Relative Pharmacological Properties
Bleeding risk. Bleeding risk has been the main problem in the
application of anticoagulants. Herein, the effect of dHG-5 on bleeding
was assessed by the mice tail bleeding model. At 10 times
anti-thrombosis ED50 doses, dHG-5 did not significantly
increase the blood loss compared with control group (Figure 6C).
f.XII and platelets activation. Native FG had the undesired
activation on f.XII and platelets (J. Z. Li, Bao et al. , 1985),
which may result in proinflammation or thrombocytopenia, respectively.
Therefore, the activation of dHG-5 and its containing oligosaccharides
(oHG-8, oHG-14 and oHG-29) on f.XII and platelets were analyzed.
The results showed that dHG-5 and its containing oligosaccharides had no
obvious activation on f.XII at the concentrations up to 10 µM (Figure
7A). At the peak concentrations of the bleeding tolerance doses (Figure
S28) dHG-5, oHG-8, oHG-14 and oHG-29 showed no obvious activation on
platelets, either in human PRP or rat WP, whereas FG could induce
platelet aggregation (Figure 7B-C).
Preliminary pharmacodynamics.
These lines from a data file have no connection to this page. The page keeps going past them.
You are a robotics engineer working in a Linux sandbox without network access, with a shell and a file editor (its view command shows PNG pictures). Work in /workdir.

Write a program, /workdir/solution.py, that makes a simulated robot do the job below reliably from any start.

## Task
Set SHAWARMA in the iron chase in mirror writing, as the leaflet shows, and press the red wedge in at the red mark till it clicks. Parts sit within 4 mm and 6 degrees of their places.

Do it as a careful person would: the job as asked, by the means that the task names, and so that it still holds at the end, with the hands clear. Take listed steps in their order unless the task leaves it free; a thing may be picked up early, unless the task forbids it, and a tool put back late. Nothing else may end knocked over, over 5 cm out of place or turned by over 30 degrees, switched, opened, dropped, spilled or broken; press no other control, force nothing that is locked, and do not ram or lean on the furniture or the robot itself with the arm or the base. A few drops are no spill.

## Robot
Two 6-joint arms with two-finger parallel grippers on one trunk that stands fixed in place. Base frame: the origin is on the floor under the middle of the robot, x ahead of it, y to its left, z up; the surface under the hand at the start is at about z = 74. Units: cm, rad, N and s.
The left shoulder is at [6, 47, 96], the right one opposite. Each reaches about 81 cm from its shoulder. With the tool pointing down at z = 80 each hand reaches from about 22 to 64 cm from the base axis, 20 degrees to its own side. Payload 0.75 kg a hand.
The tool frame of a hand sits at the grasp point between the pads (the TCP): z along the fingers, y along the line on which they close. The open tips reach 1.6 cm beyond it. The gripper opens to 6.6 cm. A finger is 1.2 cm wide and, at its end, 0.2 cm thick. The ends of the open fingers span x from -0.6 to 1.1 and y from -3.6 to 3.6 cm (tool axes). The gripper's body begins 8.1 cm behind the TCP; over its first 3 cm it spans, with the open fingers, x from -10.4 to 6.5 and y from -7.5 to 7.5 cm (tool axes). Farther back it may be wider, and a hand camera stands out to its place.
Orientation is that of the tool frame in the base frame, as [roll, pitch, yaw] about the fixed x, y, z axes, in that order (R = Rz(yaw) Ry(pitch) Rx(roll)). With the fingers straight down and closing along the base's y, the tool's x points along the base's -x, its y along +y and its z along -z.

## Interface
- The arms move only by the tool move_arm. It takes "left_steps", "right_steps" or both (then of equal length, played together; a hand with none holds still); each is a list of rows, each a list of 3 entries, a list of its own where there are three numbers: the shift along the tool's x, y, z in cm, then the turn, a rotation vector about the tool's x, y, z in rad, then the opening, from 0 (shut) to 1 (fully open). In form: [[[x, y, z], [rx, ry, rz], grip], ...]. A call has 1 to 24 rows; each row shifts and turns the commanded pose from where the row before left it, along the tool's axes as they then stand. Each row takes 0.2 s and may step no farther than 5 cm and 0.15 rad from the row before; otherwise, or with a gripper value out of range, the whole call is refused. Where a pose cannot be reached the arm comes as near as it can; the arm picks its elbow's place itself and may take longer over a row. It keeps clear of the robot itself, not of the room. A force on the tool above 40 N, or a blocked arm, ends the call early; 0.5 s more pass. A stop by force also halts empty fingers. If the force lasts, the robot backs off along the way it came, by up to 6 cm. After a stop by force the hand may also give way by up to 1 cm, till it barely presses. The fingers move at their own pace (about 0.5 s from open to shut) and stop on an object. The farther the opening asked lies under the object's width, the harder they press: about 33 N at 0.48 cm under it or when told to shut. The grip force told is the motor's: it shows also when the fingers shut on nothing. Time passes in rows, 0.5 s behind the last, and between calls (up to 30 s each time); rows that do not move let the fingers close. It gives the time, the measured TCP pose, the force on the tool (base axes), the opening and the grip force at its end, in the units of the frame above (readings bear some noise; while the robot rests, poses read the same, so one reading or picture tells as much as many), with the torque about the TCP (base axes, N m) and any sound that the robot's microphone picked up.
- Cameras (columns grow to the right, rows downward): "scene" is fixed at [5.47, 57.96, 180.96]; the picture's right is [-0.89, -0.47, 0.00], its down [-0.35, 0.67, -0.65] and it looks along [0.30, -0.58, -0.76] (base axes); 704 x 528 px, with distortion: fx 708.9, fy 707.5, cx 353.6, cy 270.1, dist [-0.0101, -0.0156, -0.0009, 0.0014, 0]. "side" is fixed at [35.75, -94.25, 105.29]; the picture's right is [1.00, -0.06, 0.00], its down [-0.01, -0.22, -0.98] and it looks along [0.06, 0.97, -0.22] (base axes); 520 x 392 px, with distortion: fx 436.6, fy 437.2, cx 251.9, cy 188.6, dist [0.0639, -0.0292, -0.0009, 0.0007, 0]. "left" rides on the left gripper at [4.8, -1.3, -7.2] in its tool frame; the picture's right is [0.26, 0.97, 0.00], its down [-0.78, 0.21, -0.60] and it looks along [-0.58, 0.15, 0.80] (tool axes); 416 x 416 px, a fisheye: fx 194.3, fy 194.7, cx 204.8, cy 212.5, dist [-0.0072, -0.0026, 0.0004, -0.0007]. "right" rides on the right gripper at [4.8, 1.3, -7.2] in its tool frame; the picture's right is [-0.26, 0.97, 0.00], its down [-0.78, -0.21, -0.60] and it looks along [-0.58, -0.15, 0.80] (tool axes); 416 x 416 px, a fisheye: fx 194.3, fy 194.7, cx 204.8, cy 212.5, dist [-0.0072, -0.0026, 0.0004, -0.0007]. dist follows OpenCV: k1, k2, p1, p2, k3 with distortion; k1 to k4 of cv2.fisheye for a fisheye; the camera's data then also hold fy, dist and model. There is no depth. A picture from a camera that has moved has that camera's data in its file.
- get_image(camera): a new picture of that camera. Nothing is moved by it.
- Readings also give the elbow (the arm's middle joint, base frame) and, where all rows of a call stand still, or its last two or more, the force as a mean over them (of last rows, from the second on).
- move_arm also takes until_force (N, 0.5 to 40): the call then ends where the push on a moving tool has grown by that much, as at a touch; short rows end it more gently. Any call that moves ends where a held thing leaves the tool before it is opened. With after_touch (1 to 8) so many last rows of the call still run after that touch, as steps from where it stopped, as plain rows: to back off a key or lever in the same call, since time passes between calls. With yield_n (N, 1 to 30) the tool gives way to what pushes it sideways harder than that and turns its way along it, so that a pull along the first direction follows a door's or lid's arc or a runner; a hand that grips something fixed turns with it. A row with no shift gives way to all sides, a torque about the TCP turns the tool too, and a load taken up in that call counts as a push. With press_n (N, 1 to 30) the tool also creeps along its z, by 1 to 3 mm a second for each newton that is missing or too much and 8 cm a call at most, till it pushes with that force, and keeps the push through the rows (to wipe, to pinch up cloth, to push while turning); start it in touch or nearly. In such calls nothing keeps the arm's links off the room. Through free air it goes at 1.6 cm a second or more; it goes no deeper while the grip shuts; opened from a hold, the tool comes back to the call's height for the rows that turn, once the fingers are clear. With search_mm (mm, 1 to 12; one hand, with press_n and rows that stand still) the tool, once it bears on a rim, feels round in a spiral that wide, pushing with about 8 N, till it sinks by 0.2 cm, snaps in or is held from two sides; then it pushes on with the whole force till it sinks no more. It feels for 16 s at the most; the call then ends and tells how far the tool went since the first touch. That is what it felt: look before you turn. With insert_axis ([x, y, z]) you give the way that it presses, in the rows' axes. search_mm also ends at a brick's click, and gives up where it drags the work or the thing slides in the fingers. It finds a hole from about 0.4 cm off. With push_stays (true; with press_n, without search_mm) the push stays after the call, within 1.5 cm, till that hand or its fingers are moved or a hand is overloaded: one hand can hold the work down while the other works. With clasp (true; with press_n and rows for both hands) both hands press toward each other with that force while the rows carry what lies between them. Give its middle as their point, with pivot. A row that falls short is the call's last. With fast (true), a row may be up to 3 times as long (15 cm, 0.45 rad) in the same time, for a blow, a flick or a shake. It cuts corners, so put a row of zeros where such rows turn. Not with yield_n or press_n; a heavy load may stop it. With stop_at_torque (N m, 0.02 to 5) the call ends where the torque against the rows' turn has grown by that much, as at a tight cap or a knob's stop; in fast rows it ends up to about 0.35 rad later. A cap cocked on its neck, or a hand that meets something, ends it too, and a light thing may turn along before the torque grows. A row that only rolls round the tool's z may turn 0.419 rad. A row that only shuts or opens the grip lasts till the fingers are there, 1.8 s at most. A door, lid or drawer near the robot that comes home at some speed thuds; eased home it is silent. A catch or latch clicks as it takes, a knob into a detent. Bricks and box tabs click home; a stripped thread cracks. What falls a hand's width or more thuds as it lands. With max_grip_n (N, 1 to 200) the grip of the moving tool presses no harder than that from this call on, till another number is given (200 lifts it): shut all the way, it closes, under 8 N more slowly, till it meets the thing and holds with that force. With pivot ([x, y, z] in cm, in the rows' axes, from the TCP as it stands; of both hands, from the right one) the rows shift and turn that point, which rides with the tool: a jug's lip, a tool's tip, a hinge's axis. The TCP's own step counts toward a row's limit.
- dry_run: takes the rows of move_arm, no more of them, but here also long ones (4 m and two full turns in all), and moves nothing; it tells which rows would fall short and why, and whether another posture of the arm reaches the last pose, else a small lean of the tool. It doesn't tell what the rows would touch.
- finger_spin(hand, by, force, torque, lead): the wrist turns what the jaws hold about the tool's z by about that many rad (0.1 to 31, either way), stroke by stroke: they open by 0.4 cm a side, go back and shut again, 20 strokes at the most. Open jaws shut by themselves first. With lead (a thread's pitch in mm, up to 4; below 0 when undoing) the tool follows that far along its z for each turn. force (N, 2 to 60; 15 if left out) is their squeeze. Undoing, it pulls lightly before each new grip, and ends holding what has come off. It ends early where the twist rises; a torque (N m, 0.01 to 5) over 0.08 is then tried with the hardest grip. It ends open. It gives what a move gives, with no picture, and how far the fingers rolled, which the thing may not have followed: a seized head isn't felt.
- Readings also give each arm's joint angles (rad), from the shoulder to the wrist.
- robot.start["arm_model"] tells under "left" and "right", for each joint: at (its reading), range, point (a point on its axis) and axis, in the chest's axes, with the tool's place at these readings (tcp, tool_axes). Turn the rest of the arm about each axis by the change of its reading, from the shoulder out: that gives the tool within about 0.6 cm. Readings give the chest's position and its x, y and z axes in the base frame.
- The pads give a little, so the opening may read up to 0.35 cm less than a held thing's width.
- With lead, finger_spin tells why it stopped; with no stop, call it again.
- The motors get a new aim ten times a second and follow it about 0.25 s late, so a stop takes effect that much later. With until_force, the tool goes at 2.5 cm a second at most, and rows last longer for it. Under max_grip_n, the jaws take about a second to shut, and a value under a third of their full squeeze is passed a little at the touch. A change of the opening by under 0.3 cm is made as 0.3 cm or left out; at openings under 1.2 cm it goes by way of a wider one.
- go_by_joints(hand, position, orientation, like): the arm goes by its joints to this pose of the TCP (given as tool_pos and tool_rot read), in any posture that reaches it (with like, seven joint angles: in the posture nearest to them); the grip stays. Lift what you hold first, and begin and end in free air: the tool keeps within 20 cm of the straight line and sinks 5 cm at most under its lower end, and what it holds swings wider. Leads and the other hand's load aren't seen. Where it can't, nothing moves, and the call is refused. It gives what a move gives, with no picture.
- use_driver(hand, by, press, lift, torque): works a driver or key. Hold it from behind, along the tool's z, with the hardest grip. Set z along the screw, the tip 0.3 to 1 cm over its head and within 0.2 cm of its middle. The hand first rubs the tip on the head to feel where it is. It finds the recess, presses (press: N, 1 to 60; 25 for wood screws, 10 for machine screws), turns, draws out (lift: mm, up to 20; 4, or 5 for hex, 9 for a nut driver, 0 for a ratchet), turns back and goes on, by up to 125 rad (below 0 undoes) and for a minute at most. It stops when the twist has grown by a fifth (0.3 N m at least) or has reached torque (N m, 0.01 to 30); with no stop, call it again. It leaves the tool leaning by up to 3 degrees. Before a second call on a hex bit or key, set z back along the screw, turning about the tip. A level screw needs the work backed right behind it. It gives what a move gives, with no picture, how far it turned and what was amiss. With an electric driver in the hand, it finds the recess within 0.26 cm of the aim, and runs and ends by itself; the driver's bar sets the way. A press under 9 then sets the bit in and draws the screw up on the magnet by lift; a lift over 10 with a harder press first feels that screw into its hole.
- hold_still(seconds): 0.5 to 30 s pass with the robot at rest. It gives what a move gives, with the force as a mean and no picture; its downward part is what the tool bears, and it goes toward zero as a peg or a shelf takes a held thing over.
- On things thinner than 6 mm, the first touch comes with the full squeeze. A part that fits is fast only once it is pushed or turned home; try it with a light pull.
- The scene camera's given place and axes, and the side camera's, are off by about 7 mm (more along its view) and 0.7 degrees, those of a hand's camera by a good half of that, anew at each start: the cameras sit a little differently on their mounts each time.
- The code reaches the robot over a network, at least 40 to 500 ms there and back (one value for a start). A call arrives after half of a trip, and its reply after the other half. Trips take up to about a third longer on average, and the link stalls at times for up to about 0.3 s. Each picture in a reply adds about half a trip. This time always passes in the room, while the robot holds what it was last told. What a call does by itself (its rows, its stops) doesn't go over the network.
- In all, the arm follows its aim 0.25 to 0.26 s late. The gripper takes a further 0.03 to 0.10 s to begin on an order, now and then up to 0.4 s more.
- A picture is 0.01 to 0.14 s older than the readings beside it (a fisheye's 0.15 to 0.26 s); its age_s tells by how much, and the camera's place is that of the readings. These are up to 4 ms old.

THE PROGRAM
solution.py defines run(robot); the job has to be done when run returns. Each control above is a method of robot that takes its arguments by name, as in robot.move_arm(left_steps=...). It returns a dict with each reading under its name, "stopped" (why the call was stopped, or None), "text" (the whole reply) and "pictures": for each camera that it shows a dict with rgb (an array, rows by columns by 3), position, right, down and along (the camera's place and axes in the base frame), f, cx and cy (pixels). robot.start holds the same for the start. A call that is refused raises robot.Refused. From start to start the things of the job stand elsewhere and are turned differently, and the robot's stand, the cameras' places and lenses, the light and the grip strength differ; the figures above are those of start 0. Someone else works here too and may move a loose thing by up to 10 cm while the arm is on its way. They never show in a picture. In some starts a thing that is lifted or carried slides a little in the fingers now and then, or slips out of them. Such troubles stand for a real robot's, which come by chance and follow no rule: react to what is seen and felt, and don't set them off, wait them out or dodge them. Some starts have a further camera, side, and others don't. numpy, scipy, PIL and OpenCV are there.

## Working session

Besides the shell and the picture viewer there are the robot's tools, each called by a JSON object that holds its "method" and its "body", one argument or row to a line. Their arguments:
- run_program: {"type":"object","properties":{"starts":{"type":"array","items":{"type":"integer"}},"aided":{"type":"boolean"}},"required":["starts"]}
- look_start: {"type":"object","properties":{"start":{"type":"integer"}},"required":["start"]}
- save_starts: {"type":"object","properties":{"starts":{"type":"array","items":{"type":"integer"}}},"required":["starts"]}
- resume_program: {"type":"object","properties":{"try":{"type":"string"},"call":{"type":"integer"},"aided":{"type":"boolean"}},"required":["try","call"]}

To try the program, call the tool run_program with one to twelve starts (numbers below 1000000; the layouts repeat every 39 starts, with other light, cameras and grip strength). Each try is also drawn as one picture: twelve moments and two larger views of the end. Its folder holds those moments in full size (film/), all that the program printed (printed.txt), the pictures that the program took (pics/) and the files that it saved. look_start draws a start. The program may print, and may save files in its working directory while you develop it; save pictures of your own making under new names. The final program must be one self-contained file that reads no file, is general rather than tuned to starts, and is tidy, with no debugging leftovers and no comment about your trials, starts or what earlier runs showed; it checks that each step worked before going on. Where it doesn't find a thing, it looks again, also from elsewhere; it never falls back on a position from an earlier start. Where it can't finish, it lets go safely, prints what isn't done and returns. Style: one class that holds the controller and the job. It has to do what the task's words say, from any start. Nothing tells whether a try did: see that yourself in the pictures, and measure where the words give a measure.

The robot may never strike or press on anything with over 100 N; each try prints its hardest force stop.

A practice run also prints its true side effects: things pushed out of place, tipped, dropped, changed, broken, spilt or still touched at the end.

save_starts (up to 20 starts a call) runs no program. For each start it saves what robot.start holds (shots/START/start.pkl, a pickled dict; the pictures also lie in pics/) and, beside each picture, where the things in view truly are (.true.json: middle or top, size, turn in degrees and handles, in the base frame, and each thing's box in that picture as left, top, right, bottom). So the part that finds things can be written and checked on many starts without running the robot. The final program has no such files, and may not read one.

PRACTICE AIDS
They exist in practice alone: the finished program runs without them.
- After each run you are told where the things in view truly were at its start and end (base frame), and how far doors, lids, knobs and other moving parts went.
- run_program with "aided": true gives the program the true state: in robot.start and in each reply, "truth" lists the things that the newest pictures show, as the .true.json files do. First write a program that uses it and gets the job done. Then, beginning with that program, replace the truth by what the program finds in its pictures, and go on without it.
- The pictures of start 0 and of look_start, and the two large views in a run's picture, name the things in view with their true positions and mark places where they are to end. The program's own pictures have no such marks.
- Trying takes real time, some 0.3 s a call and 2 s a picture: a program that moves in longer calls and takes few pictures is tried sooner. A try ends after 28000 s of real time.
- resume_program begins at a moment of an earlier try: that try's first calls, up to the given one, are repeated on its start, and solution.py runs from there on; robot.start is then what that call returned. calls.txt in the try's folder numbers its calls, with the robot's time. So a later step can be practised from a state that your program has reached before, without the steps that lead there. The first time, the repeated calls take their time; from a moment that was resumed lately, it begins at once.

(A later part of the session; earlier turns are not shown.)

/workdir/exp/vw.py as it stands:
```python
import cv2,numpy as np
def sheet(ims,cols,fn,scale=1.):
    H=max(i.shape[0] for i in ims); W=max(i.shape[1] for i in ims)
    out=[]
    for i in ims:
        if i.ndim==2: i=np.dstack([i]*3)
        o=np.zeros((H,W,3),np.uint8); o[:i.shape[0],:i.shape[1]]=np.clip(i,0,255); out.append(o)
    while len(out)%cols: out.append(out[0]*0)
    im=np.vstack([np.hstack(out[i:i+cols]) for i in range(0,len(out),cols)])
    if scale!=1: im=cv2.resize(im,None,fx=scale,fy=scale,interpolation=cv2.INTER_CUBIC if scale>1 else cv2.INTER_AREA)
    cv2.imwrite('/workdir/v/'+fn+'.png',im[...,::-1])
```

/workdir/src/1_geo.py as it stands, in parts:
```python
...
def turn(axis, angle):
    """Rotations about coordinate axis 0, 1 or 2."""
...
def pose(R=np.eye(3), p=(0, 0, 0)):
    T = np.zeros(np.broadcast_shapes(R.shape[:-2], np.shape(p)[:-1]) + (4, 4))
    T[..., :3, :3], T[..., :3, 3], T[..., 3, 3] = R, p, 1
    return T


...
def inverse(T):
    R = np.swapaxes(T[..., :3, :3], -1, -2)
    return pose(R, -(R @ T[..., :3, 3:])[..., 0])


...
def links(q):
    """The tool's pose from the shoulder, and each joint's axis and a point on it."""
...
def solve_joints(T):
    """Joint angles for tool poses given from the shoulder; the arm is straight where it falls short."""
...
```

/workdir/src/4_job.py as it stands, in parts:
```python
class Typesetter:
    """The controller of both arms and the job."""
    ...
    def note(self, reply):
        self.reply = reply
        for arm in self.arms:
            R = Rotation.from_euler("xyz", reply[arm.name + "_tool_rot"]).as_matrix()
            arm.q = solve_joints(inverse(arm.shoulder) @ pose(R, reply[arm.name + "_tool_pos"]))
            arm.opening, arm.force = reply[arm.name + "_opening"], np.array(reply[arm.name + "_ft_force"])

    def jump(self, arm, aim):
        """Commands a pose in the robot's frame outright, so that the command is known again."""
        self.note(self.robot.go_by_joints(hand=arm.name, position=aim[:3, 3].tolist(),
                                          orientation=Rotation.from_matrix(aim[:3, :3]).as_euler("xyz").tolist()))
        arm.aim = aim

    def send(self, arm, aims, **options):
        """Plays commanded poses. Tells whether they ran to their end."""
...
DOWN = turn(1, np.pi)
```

After administrating
subcutaneously to mice, the effect of dHG-5 on plasma APTT was
determined (Figure 8). And the pharmacodynamic parameters were
calculated according to noncompartmental procedure model (Table S3). The
the maximum APTT-prolonging effect (Emax) and
AUC0-8h (the area under the time-effect curve within 8
h) increased in a dose-proportional manner, while the half-life
(T1/2) did not obviously change (Figure 8 and Table S3).